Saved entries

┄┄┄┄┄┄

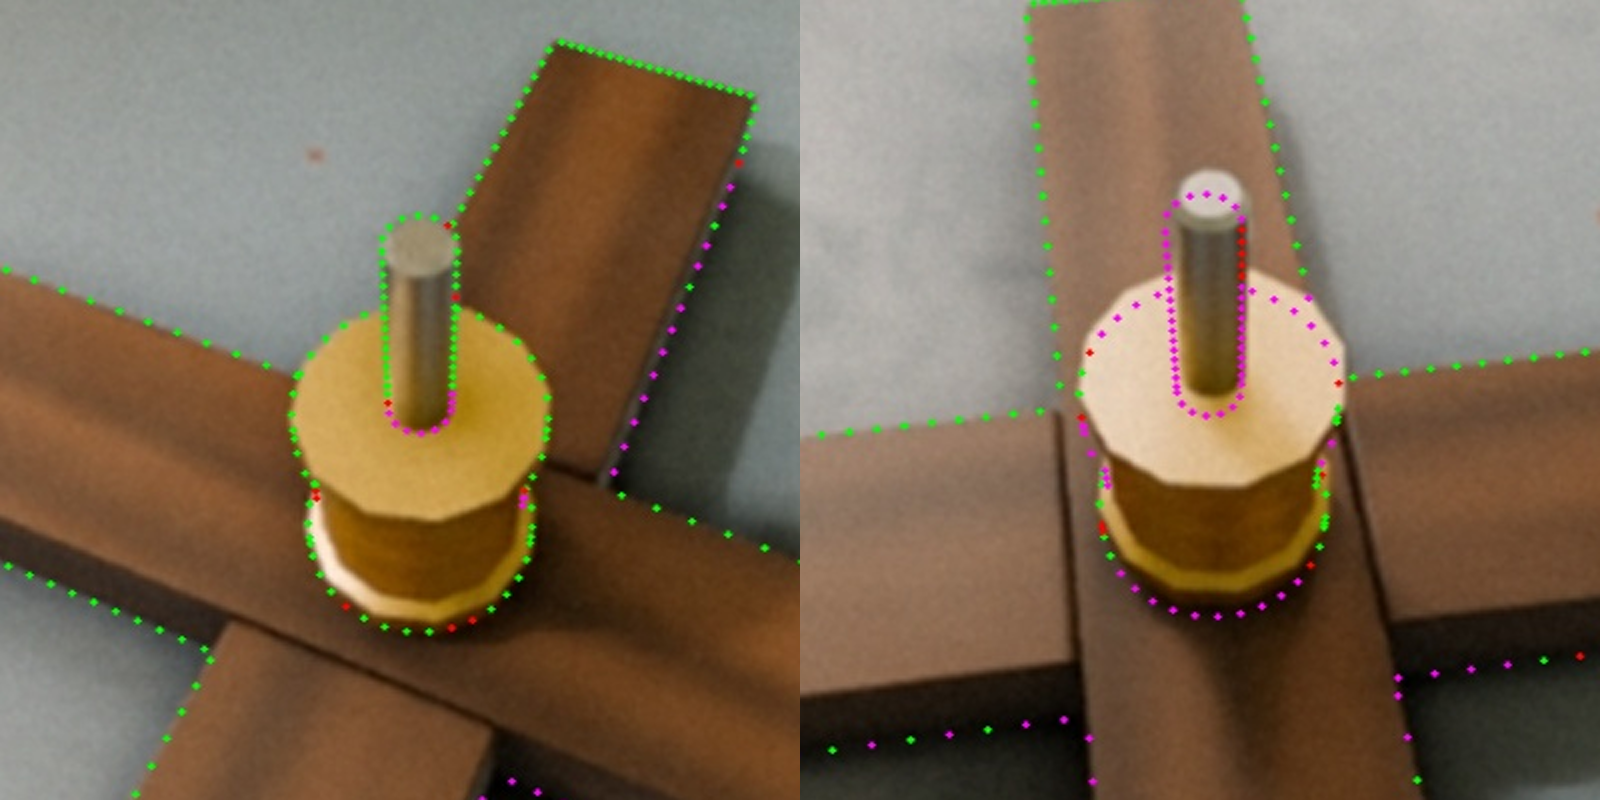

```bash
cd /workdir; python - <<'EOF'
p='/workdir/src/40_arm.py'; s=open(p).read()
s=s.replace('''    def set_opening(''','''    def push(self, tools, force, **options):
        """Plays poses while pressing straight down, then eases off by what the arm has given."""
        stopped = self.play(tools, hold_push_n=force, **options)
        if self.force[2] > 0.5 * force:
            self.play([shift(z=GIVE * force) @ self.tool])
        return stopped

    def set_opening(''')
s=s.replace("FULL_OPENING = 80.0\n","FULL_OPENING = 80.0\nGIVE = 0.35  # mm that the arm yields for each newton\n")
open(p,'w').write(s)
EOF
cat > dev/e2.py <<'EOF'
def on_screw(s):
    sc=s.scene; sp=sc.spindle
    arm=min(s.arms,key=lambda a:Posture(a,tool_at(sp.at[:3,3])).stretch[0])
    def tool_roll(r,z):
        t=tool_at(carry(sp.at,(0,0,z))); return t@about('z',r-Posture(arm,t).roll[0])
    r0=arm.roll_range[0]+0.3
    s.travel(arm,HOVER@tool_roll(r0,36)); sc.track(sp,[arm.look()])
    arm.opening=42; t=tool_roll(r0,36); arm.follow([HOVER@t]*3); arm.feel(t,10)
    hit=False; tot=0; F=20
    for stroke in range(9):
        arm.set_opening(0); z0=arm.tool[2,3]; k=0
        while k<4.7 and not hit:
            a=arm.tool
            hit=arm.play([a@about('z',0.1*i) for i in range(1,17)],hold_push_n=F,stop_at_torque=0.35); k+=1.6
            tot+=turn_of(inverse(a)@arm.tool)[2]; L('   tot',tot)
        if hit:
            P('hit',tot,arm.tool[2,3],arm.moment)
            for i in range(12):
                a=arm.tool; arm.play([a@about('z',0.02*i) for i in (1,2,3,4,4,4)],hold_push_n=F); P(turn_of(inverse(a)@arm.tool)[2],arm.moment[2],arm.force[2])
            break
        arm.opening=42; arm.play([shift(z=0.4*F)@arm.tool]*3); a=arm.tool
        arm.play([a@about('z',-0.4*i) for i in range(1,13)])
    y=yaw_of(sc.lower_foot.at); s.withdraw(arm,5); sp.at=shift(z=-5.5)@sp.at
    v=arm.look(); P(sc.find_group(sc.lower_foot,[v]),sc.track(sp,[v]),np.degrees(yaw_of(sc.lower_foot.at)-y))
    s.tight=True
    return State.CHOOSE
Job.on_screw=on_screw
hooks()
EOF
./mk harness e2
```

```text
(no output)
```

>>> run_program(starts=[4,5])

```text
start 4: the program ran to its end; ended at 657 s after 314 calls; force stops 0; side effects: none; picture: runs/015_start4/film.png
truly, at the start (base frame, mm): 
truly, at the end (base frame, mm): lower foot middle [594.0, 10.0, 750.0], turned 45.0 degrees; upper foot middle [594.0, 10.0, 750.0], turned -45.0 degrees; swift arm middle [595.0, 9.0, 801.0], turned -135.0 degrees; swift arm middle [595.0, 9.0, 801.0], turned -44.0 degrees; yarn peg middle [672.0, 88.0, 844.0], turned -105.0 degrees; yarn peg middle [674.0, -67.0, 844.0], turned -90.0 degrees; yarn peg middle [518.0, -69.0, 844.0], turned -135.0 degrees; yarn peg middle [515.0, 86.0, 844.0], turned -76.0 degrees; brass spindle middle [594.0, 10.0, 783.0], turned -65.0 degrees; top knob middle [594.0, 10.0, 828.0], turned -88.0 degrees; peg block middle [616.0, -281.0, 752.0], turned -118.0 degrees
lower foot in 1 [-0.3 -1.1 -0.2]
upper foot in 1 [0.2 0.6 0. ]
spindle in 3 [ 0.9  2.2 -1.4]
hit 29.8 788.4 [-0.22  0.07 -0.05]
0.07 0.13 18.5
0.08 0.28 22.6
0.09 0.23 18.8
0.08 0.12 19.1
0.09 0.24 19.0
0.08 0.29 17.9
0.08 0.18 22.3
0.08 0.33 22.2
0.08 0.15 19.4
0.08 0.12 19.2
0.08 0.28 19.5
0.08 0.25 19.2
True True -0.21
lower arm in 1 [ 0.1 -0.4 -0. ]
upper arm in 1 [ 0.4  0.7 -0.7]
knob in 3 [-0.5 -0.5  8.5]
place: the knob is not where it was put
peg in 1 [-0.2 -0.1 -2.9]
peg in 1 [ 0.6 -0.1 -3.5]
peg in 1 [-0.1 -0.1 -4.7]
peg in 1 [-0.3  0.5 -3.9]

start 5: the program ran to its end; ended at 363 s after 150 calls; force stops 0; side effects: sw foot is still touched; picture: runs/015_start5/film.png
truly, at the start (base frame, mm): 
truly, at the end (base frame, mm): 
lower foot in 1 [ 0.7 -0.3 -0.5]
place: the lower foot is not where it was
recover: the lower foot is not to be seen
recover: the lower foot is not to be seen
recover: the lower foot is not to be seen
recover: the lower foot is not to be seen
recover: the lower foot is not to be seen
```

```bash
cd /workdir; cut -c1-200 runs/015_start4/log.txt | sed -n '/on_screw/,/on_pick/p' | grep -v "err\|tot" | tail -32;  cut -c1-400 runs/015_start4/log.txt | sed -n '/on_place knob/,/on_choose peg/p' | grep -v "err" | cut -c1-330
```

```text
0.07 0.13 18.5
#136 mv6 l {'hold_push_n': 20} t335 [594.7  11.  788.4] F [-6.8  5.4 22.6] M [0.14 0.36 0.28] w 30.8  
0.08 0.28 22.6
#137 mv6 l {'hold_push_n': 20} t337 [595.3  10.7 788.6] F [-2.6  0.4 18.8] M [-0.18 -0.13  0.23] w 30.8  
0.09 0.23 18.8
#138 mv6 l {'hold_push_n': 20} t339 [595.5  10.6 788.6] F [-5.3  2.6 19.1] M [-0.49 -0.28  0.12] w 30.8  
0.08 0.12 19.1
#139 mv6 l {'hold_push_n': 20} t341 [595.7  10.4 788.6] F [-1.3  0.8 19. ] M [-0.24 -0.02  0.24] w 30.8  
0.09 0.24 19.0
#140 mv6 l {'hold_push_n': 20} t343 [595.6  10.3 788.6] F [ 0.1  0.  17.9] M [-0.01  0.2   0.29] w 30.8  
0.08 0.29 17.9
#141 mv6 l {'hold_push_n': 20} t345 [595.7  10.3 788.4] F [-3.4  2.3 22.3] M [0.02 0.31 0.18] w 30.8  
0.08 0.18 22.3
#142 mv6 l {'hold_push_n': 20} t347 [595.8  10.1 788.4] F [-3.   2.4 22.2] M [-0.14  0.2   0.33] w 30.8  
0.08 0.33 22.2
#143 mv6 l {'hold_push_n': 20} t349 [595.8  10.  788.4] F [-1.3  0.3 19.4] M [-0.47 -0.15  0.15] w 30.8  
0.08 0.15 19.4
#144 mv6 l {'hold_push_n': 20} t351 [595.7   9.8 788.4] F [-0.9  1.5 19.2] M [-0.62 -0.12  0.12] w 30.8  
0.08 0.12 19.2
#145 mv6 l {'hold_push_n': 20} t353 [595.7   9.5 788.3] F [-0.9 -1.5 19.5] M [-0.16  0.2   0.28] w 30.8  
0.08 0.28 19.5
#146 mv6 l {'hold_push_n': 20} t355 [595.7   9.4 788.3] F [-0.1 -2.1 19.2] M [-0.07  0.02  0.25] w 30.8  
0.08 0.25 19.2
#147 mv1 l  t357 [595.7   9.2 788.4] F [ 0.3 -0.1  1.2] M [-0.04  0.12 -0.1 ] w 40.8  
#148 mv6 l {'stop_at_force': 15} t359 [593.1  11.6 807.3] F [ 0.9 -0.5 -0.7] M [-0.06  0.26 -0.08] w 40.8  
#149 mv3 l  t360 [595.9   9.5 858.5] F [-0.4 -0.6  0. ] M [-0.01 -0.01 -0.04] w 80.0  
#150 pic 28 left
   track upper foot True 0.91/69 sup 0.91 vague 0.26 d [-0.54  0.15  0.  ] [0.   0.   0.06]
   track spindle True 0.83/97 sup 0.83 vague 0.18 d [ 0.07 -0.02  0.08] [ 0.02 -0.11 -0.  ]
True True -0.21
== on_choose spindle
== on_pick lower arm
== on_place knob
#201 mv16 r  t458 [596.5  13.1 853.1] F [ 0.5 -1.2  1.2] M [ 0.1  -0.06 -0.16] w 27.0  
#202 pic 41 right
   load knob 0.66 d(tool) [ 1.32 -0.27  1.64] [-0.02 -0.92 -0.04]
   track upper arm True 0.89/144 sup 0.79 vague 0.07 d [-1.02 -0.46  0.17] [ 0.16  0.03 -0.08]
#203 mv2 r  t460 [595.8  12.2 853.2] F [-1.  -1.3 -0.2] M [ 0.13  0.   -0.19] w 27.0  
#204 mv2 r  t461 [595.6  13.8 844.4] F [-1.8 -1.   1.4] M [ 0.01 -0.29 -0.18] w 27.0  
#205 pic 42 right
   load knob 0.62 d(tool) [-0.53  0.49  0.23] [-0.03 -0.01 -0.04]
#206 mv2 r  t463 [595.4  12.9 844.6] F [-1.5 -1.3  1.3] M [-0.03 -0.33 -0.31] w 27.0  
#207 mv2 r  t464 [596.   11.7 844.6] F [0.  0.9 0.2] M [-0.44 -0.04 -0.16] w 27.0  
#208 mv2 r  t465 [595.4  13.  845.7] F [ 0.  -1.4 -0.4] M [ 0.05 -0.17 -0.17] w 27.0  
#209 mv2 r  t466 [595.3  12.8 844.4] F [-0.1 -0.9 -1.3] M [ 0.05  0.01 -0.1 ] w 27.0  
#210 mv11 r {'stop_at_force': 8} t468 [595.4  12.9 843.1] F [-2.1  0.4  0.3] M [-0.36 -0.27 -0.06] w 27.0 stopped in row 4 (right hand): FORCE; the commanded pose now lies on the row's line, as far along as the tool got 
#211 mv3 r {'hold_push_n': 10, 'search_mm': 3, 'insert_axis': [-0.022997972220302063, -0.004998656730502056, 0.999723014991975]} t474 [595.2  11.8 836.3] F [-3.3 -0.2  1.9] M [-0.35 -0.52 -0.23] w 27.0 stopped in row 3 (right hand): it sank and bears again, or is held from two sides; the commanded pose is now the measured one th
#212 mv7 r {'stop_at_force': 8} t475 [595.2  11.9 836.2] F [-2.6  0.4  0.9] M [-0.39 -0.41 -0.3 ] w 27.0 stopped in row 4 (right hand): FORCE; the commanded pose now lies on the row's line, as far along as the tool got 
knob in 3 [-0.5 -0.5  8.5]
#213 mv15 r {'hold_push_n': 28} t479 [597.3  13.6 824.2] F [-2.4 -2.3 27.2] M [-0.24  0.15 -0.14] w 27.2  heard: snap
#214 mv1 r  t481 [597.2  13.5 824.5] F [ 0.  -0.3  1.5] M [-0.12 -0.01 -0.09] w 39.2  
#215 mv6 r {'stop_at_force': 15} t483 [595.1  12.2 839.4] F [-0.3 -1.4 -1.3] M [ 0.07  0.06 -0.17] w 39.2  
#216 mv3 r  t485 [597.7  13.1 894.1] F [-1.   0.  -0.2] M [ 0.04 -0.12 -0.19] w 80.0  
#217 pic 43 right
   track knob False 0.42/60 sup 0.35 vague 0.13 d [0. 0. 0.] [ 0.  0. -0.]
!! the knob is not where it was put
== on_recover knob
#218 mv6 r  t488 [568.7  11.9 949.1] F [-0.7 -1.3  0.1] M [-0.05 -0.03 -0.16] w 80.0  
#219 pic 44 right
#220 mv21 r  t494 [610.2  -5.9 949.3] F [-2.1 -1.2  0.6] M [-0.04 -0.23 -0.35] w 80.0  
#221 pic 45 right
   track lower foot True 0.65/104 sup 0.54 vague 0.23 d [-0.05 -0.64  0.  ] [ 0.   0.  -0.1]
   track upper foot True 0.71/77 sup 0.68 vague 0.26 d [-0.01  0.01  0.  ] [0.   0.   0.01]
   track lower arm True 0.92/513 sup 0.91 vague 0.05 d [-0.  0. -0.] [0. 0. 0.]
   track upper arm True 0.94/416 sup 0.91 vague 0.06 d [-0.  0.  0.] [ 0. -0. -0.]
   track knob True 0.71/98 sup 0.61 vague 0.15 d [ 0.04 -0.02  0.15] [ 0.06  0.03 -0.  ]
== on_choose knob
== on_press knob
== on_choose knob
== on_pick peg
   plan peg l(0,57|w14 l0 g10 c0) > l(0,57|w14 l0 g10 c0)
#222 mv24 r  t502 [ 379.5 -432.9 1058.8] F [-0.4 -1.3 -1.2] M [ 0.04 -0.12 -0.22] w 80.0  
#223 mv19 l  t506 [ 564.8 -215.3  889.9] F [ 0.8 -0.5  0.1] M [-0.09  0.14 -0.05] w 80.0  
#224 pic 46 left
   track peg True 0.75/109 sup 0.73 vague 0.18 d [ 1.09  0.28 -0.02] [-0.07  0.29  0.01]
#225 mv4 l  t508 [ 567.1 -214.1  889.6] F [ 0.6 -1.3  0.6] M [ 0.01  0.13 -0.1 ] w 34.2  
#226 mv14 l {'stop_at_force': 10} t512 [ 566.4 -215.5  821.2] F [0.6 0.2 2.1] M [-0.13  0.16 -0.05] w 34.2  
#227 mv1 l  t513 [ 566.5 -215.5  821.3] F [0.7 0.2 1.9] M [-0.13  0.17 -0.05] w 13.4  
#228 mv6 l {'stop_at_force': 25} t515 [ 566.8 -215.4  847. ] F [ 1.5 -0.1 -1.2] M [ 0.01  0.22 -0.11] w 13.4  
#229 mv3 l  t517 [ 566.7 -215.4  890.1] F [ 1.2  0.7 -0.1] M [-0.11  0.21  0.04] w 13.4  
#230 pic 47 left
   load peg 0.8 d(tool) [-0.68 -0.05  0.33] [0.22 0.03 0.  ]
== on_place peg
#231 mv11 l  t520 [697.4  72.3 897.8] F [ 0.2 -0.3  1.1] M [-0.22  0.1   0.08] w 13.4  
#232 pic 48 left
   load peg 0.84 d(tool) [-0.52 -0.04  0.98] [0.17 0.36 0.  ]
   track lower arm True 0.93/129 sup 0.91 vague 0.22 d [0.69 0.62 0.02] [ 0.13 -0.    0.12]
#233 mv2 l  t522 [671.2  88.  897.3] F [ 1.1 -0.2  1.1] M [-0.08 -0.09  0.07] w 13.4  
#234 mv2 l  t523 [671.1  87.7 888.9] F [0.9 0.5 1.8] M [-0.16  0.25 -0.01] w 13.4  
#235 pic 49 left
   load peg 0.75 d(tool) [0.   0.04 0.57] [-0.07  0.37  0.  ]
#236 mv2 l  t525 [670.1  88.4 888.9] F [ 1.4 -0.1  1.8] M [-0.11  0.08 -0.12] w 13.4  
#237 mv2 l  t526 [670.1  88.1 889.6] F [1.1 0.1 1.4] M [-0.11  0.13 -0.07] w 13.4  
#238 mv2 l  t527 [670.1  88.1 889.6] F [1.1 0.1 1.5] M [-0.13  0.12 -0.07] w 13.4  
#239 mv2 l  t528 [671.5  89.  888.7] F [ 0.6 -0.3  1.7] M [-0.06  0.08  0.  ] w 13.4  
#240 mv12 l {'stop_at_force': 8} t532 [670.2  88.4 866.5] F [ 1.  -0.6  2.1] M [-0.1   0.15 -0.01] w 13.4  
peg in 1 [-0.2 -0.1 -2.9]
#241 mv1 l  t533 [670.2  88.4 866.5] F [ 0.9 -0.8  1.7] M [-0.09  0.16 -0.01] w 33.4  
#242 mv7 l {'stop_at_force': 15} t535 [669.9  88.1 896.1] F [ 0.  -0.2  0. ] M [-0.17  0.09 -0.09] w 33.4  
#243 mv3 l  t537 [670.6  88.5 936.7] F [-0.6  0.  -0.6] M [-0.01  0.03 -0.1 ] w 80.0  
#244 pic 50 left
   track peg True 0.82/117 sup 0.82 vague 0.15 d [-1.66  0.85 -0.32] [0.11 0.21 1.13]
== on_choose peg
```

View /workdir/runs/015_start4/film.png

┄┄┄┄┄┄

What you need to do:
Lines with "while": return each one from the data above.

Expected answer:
        """Plays poses while pressing straight down, then eases off by what the arm has given."""
        while k<4.7 and not hit:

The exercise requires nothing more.